Roześmiał się, jakby usłyszał przedni dowcip.
– Ty? Dziwką? Też wymyślił.
– Nie martw się, szybko wyprowadziłam go z błędu. Wyjątkowo odrażający typ. Zawsze taki był, czy to efekt jakichś przykrych doświadczeń?
– Hm… – Zamyślił się na moment. – Powiedzmy, że Nick jest facetem po przejściach. Nie miał łatwego życia, ale zwykle nie zachowuje się jak ostatni palant. – Przyjrzał jej się z namysłem. – Musiałaś zrobić na nim spore wrażenie.
– Oczywiście… – Prychnęła z powątpiewaniem. – Zaprosił mnie na randkę. W pewnym sensie.
– Serio?! No proszę… A wydawało mi się, że nie wyleczył się jeszcze z… Zresztą nieważne.
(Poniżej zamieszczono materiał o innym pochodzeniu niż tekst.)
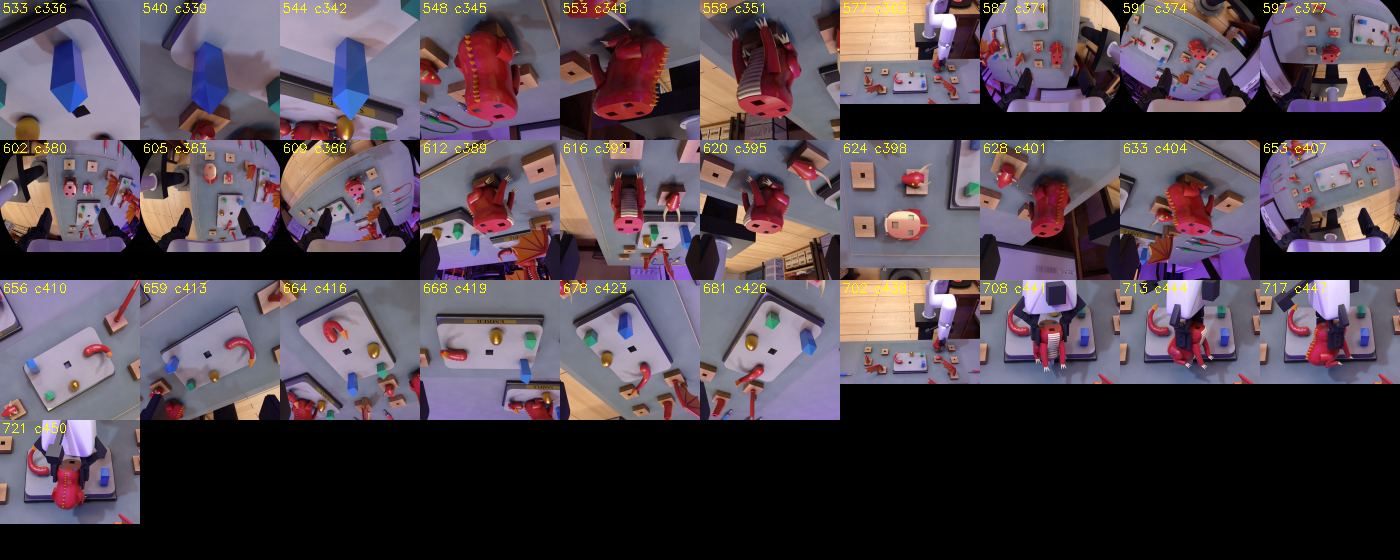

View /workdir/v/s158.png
To nie moja sprawa. W każdym razie bądź ostrożna i nie angażuj się za mocno. Lubię cię. Nie chciałbym, żeby cię zranił.
– Nie byłby pierwszy i zapewne nie ostatni – odparła beztrosko. – Ja też miałam ciężkie życie, więc nie martw się, nie pozwolę mu się do siebie zbliżyć. Nie na tyle, żeby mógł mnie skrzywdzić.
Zmarszczył brwi.
– Mam rozumieć, że zgodziłaś się z nim wyjść z własnej woli?
Jasne, pomyślała kwaśno. A piaski Sahary pokrył lodowiec.
– Pewnie, czemu nie… Pójdę już. Miałam bardzo długi i ciężki dzień.
– Długi i ciężki dzień? Przecież nic dziś nie robiłaś. Poza tym, że przyszłaś tutaj.
– No właśnie.
Roześmiał się, prowadząc ją do drzwi.
– Aż tak zalazł ci za skórę? Cóż, bywa czasem subtelny jak walec. Kiedy doniesiesz mi resztę płócien na wystawę?
– Do końca przyszłego tygodnia? – zaproponowała ostrożnie. Wiedziała, że czeka ją co najmniej kilka zarwanych nocy.
– Zgoda.
– Uprzedzam, że mogę się trochę spóźnić. Ale nie więcej niż jakieś dziesięć, piętnaście lat.
– Bardzo śmieszne. – Przewrócił oczami. – Leć do domu i porządnie się wyśpij.
– Co tylko pan każe, szefie.
– Jasne… Dobranoc, Jo.
– Dobranoc, Tony. – Pomachała mu na pożegnanie i wyszła.
Do końca wieczora jej myśli całkowicie zaprzątał Nick. Żaden inny mężczyzna nie wzbudzał w niej tak mieszanych uczuć jak on. I ta jego dziwaczna prośba… Do czego mu potrzebna dziewczyna, która będzie udawać, że się w nim durzy? Mężczyźnie z takim wyglądem i z taką charyzmą? To się nie trzymało kupy. Cóż, niełatwo będzie rozgryźć pana Scarpellego i jego motywy.
ROZDZIAŁ DRUGI
Tak jak przypuszczała, skończyło się na kilku nieprzespanych nocach, ale za to w piątek kolekcja była gotowa.